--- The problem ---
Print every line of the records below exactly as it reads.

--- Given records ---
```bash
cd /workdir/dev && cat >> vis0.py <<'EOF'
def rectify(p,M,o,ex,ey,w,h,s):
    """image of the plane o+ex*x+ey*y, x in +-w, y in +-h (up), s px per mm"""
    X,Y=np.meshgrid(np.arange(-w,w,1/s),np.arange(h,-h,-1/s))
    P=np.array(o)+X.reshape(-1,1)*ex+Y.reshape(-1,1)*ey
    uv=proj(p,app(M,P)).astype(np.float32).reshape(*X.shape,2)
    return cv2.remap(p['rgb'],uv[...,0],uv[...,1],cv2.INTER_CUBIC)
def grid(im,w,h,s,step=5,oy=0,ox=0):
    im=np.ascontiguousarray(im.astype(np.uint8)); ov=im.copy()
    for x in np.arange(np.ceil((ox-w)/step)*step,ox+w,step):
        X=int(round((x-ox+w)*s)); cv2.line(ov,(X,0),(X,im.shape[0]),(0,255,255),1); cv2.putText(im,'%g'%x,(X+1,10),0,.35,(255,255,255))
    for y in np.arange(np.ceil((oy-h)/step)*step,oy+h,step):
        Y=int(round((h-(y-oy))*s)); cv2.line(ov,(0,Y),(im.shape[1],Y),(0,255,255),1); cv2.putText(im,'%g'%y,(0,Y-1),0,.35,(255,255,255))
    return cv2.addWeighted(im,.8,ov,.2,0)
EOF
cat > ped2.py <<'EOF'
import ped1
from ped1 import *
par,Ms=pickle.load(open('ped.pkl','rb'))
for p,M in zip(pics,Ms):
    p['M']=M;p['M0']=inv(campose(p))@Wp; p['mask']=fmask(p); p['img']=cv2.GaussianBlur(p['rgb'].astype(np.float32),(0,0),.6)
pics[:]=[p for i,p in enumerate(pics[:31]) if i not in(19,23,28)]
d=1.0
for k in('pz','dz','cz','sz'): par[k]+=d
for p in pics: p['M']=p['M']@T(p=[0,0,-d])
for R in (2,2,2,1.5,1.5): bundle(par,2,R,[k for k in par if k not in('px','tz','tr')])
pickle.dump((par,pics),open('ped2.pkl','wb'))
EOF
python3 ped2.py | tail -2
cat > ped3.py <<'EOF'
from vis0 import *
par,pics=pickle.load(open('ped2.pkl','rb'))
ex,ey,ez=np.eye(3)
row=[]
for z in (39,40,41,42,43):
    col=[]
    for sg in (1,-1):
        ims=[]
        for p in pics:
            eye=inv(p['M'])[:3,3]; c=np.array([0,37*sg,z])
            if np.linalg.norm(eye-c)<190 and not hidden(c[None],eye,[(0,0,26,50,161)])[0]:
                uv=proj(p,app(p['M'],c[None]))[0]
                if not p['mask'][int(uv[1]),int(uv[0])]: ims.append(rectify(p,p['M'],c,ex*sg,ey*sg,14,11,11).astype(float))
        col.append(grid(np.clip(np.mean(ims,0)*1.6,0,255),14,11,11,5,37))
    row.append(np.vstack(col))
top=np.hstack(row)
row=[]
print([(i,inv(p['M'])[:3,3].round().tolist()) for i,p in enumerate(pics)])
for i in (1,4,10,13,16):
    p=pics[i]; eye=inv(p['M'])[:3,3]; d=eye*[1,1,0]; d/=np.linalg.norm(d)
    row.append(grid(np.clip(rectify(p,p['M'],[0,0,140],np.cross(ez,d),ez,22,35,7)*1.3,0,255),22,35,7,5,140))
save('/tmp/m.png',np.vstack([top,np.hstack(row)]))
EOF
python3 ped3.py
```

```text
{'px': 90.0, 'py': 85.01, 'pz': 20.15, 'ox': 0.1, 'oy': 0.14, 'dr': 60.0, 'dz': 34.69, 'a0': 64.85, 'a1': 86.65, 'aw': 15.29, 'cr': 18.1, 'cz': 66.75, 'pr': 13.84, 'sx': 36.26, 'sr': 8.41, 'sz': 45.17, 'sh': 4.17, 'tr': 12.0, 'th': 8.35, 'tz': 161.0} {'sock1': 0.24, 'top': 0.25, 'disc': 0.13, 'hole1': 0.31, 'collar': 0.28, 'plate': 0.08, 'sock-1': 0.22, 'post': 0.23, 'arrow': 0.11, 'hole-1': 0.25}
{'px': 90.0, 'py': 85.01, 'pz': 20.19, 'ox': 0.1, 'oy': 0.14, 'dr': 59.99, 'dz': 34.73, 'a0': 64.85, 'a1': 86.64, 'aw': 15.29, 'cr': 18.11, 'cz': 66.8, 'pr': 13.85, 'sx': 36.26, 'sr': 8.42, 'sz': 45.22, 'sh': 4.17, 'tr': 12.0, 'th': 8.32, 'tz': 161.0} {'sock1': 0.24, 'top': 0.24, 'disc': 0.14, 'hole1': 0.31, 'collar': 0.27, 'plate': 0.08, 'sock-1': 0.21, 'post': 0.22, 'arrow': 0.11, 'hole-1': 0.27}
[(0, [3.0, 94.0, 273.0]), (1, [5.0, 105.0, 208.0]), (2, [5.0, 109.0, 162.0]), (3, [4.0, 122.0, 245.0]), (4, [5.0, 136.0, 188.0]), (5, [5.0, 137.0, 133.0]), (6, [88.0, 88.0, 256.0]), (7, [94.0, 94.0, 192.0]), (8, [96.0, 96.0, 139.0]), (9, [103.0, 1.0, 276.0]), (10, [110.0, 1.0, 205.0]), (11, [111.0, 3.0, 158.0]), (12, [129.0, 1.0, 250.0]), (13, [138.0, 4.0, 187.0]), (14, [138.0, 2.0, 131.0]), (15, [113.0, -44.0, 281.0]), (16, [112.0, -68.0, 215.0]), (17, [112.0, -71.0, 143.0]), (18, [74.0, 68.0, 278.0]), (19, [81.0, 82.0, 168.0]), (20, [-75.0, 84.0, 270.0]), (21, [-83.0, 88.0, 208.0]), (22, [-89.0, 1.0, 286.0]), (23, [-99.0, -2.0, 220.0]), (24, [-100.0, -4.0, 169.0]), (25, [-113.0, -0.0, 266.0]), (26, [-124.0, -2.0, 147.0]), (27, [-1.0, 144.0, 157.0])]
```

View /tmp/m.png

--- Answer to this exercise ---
```bash
cd /workdir/dev && cat >> vis0.py <<'EOF'
def rectify(p,M,o,ex,ey,w,h,s):
    """image of the plane o+ex*x+ey*y, x in +-w, y in +-h (up), s px per mm"""
    X,Y=np.meshgrid(np.arange(-w,w,1/s),np.arange(h,-h,-1/s))
    P=np.array(o)+X.reshape(-1,1)*ex+Y.reshape(-1,1)*ey
    uv=proj(p,app(M,P)).astype(np.float32).reshape(*X.shape,2)
    return cv2.remap(p['rgb'],uv[...,0],uv[...,1],cv2.INTER_CUBIC)
def grid(im,w,h,s,step=5,oy=0,ox=0):
    im=np.ascontiguousarray(im.astype(np.uint8)); ov=im.copy()
    for x in np.arange(np.ceil((ox-w)/step)*step,ox+w,step):
        X=int(round((x-ox+w)*s)); cv2.line(ov,(X,0),(X,im.shape[0]),(0,255,255),1); cv2.putText(im,'%g'%x,(X+1,10),0,.35,(255,255,255))
    for y in np.arange(np.ceil((oy-h)/step)*step,oy+h,step):
        Y=int(round((h-(y-oy))*s)); cv2.line(ov,(0,Y),(im.shape[1],Y),(0,255,255),1); cv2.putText(im,'%g'%y,(0,Y-1),0,.35,(255,255,255))
    return cv2.addWeighted(im,.8,ov,.2,0)
EOF
cat > ped2.py <<'EOF'
import ped1
from ped1 import *
par,Ms=pickle.load(open('ped.pkl','rb'))
for p,M in zip(pics,Ms):
    p['M']=M;p['M0']=inv(campose(p))@Wp; p['mask']=fmask(p); p['img']=cv2.GaussianBlur(p['rgb'].astype(np.float32),(0,0),.6)
pics[:]=[p for i,p in enumerate(pics[:31]) if i not in(19,23,28)]
d=1.0
for k in('pz','dz','cz','sz'): par[k]+=d
for p in pics: p['M']=p['M']@T(p=[0,0,-d])
for R in (2,2,2,1.5,1.5): bundle(par,2,R,[k for k in par if k not in('px','tz','tr')])
pickle.dump((par,pics),open('ped2.pkl','wb'))
EOF
python3 ped2.py | tail -2
cat > ped3.py <<'EOF'
from vis0 import *
par,pics=pickle.load(open('ped2.pkl','rb'))
ex,ey,ez=np.eye(3)
row=[]
for z in (39,40,41,42,43):
    col=[]
    for sg in (1,-1):
        ims=[]
        for p in pics:
            eye=inv(p['M'])[:3,3]; c=np.array([0,37*sg,z])
            if np.linalg.norm(eye-c)<190 and not hidden(c[None],eye,[(0,0,26,50,161)])[0]:
                uv=proj(p,app(p['M'],c[None]))[0]
                if not p['mask'][int(uv[1]),int(uv[0])]: ims.append(rectify(p,p['M'],c,ex*sg,ey*sg,14,11,11).astype(float))
        col.append(grid(np.clip(np.mean(ims,0)*1.6,0,255),14,11,11,5,37))
    row.append(np.vstack(col))
top=np.hstack(row)
row=[]
print([(i,inv(p['M'])[:3,3].round().tolist()) for i,p in enumerate(pics)])
for i in (1,4,10,13,16):
    p=pics[i]; eye=inv(p['M'])[:3,3]; d=eye*[1,1,0]; d/=np.linalg.norm(d)
    row.append(grid(np.clip(rectify(p,p['M'],[0,0,140],np.cross(ez,d),ez,22,35,7)*1.3,0,255),22,35,7,5,140))
save('/tmp/m.png',np.vstack([top,np.hstack(row)]))
EOF
python3 ped3.py
```

```text
{'px': 90.0, 'py': 85.01, 'pz': 20.15, 'ox': 0.1, 'oy': 0.14, 'dr': 60.0, 'dz': 34.69, 'a0': 64.85, 'a1': 86.65, 'aw': 15.29, 'cr': 18.1, 'cz': 66.75, 'pr': 13.84, 'sx': 36.26, 'sr': 8.41, 'sz': 45.17, 'sh': 4.17, 'tr': 12.0, 'th': 8.35, 'tz': 161.0} {'sock1': 0.24, 'top': 0.25, 'disc': 0.13, 'hole1': 0.31, 'collar': 0.28, 'plate': 0.08, 'sock-1': 0.22, 'post': 0.23, 'arrow': 0.11, 'hole-1': 0.25}
{'px': 90.0, 'py': 85.01, 'pz': 20.19, 'ox': 0.1, 'oy': 0.14, 'dr': 59.99, 'dz': 34.73, 'a0': 64.85, 'a1': 86.64, 'aw': 15.29, 'cr': 18.11, 'cz': 66.8, 'pr': 13.85, 'sx': 36.26, 'sr': 8.42, 'sz': 45.22, 'sh': 4.17, 'tr': 12.0, 'th': 8.32, 'tz': 161.0} {'sock1': 0.24, 'top': 0.24, 'disc': 0.14, 'hole1': 0.31, 'collar': 0.27, 'plate': 0.08, 'sock-1': 0.21, 'post': 0.22, 'arrow': 0.11, 'hole-1': 0.27}
[(0, [3.0, 94.0, 273.0]), (1, [5.0, 105.0, 208.0]), (2, [5.0, 109.0, 162.0]), (3, [4.0, 122.0, 245.0]), (4, [5.0, 136.0, 188.0]), (5, [5.0, 137.0, 133.0]), (6, [88.0, 88.0, 256.0]), (7, [94.0, 94.0, 192.0]), (8, [96.0, 96.0, 139.0]), (9, [103.0, 1.0, 276.0]), (10, [110.0, 1.0, 205.0]), (11, [111.0, 3.0, 158.0]), (12, [129.0, 1.0, 250.0]), (13, [138.0, 4.0, 187.0]), (14, [138.0, 2.0, 131.0]), (15, [113.0, -44.0, 281.0]), (16, [112.0, -68.0, 215.0]), (17, [112.0, -71.0, 143.0]), (18, [74.0, 68.0, 278.0]), (19, [81.0, 82.0, 168.0]), (20, [-75.0, 84.0, 270.0]), (21, [-83.0, 88.0, 208.0]), (22, [-89.0, 1.0, 286.0]), (23, [-99.0, -2.0, 220.0]), (24, [-100.0, -4.0, 169.0]), (25, [-113.0, -0.0, 266.0]), (26, [-124.0, -2.0, 147.0]), (27, [-1.0, 144.0, 157.0])]
```

View /tmp/m.png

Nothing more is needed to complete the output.